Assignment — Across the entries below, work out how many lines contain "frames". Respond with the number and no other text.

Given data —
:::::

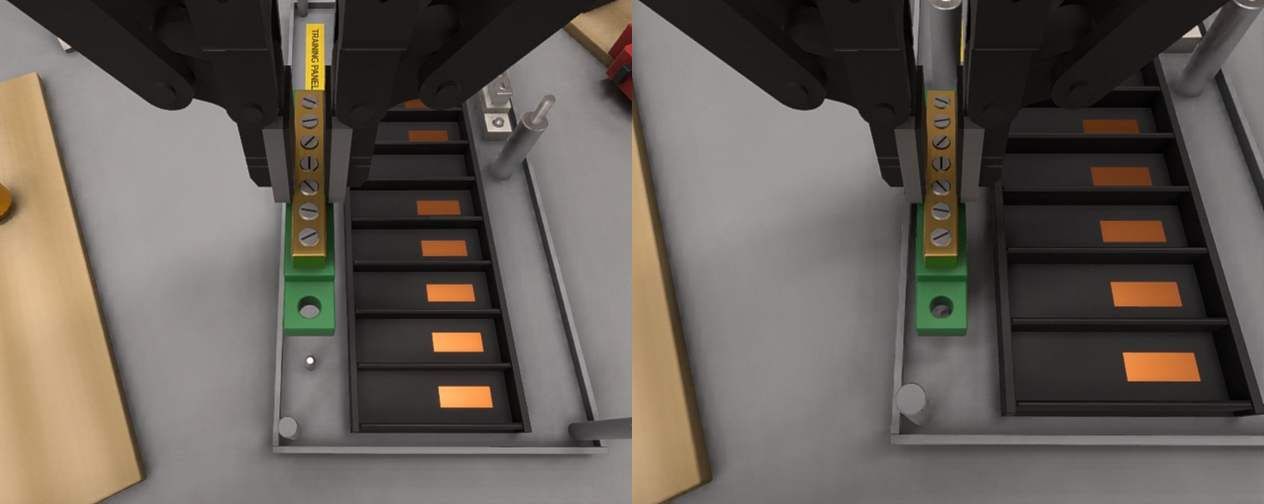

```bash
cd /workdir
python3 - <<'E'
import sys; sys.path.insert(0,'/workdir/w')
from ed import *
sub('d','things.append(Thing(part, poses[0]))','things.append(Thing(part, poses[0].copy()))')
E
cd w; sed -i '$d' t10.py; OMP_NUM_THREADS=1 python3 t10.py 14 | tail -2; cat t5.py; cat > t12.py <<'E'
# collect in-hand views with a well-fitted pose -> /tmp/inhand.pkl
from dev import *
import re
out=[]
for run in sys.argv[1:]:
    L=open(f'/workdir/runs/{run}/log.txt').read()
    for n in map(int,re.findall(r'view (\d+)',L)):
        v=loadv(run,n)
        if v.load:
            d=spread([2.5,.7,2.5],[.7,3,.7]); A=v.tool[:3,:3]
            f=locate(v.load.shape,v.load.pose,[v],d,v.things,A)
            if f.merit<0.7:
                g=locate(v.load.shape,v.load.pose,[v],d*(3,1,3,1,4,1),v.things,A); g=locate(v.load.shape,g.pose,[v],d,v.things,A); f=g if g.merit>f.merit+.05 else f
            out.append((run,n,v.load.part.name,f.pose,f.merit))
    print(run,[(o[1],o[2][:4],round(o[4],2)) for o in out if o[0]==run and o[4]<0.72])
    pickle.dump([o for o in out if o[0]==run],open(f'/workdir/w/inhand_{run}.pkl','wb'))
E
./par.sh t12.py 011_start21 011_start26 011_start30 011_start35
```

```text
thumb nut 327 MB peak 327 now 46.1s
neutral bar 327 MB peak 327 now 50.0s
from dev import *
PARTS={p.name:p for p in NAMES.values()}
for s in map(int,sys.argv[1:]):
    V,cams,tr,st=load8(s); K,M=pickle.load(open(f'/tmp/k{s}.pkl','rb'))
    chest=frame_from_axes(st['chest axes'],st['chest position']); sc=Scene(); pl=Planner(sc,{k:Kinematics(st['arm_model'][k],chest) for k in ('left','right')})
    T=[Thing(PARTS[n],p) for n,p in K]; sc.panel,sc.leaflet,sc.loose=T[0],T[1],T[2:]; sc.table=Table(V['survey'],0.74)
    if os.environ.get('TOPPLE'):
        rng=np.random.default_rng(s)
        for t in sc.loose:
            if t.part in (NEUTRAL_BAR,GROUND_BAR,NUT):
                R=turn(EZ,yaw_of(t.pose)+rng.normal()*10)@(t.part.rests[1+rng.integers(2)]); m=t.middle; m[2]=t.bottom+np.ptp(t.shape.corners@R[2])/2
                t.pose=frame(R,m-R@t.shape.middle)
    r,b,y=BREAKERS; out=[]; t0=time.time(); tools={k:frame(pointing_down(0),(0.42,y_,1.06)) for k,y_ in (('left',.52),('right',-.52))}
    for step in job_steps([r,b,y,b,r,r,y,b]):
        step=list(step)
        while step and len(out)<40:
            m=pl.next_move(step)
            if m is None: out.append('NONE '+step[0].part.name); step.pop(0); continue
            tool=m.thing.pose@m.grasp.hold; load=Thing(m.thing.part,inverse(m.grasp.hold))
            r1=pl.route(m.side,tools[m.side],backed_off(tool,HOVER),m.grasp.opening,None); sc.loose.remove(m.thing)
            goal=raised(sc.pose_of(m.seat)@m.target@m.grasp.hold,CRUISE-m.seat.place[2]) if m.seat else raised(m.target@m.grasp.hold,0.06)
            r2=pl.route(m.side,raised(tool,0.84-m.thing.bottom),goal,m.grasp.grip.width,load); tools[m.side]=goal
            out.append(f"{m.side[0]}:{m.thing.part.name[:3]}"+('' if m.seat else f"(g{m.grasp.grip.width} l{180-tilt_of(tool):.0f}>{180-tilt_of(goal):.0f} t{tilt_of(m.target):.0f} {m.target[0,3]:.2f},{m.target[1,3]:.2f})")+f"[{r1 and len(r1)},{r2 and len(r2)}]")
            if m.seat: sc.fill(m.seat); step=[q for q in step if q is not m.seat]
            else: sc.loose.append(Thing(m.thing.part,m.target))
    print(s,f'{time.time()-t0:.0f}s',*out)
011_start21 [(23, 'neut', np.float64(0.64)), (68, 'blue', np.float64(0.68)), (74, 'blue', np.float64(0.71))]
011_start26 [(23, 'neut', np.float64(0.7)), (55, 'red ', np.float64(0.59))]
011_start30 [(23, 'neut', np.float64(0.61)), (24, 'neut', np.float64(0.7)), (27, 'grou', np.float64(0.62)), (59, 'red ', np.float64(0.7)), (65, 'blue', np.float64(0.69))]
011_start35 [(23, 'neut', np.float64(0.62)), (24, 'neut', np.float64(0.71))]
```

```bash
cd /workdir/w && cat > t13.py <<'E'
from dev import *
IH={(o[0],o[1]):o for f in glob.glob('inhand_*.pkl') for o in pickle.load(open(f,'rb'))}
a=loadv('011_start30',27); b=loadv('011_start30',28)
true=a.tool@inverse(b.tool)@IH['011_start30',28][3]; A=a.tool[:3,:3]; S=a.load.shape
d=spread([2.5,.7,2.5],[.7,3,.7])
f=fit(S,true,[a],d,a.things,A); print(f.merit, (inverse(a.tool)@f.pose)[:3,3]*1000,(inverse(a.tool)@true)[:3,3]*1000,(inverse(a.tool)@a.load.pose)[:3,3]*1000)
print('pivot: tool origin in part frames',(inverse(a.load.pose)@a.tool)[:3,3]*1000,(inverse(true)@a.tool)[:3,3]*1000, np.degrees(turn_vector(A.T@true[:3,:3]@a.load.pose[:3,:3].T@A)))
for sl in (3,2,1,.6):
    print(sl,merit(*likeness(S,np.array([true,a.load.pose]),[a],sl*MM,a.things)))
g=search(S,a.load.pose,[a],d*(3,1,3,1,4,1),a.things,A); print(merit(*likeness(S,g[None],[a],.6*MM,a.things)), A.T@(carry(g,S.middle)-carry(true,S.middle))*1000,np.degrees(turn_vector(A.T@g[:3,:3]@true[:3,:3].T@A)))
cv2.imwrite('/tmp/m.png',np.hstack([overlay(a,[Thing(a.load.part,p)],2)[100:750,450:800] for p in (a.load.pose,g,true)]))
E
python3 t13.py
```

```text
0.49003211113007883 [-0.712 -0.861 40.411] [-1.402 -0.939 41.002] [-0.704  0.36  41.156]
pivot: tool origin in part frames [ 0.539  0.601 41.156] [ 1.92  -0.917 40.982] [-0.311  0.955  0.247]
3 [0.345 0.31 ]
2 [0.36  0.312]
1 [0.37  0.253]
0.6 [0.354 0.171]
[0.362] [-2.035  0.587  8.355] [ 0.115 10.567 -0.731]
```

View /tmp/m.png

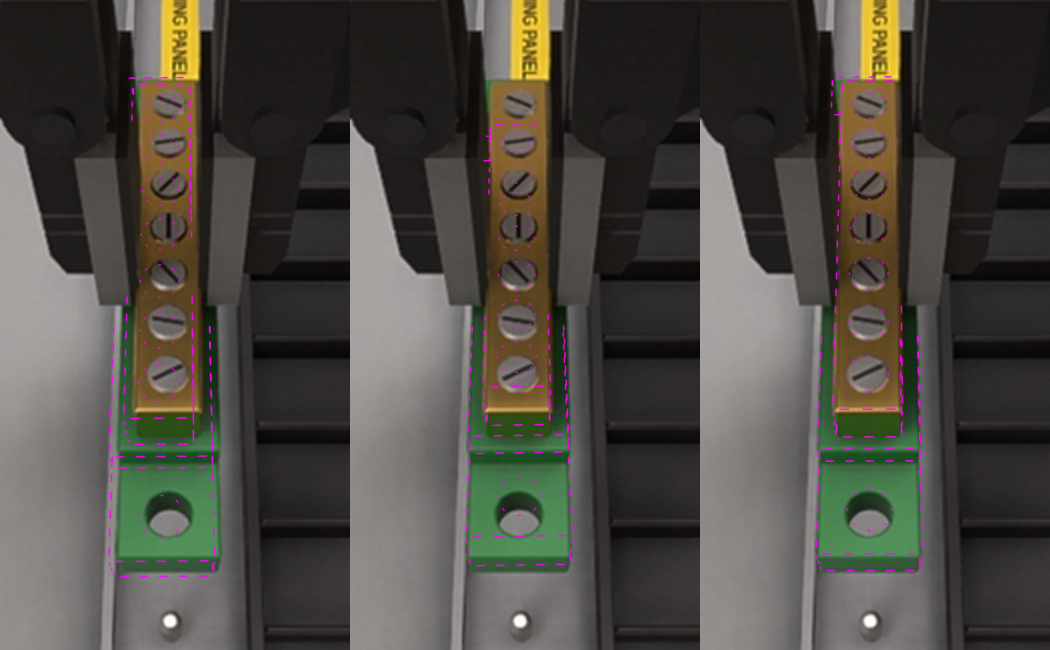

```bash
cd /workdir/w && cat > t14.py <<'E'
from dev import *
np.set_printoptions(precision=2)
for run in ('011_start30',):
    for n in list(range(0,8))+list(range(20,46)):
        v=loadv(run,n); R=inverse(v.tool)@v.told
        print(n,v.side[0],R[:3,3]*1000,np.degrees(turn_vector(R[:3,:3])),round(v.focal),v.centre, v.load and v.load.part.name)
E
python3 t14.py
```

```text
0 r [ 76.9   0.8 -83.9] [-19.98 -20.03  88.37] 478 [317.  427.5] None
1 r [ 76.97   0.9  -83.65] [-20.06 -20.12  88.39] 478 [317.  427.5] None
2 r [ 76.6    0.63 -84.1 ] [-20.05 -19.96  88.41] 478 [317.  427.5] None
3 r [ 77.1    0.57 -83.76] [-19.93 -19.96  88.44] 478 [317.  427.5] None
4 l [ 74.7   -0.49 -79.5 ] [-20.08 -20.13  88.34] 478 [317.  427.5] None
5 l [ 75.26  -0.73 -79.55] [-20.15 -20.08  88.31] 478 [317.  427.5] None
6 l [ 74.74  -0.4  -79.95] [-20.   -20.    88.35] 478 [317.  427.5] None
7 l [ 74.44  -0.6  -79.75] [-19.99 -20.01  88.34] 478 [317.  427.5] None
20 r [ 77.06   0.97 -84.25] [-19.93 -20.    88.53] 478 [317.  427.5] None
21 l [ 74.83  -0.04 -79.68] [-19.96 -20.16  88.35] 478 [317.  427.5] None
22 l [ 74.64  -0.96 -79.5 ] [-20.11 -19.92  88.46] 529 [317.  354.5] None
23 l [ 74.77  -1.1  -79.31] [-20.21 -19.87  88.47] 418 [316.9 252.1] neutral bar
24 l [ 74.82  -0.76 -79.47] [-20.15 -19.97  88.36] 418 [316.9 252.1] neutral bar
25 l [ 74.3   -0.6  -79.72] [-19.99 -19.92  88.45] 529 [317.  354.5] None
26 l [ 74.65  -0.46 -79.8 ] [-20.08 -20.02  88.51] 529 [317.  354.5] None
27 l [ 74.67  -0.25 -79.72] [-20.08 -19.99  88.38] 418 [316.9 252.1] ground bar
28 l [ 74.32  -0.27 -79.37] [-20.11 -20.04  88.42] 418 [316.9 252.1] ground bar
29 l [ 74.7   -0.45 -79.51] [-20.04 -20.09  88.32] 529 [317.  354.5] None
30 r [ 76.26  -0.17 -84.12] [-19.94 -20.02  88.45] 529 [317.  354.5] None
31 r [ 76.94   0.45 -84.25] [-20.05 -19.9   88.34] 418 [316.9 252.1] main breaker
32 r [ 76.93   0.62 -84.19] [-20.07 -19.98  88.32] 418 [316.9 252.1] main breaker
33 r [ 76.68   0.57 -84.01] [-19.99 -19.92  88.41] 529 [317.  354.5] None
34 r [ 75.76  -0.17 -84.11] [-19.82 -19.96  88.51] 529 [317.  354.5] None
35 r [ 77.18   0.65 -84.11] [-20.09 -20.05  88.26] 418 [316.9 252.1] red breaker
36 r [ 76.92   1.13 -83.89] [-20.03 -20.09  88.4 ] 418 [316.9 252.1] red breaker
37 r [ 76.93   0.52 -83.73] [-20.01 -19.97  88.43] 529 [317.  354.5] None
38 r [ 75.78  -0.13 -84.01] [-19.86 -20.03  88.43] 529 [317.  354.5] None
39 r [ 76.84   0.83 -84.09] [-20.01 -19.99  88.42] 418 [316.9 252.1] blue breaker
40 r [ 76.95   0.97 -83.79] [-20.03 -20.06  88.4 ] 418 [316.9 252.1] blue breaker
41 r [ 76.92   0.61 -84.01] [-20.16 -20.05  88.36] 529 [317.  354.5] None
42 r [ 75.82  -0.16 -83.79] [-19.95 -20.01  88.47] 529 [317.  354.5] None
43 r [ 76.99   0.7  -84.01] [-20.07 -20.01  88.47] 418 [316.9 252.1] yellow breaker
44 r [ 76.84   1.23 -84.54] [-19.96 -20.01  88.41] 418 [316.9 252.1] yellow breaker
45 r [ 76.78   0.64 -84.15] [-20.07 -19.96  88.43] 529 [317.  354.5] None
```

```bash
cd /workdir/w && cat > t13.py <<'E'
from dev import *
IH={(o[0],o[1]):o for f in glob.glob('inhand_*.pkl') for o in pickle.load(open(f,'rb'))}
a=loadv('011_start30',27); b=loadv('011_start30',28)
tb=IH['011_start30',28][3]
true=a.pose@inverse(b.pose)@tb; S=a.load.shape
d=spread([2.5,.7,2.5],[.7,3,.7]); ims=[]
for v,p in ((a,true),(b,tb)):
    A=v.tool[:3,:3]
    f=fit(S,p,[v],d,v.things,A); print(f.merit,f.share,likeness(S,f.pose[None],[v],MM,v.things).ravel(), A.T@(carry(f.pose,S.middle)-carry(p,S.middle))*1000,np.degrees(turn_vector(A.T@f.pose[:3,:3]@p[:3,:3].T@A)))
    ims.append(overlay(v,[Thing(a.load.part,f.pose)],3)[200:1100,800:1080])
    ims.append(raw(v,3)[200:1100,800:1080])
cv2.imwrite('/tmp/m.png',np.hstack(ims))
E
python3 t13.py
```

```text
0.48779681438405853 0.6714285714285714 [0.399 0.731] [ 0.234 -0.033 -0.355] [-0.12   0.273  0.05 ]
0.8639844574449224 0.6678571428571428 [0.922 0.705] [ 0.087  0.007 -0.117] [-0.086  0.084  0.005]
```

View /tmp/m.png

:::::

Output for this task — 2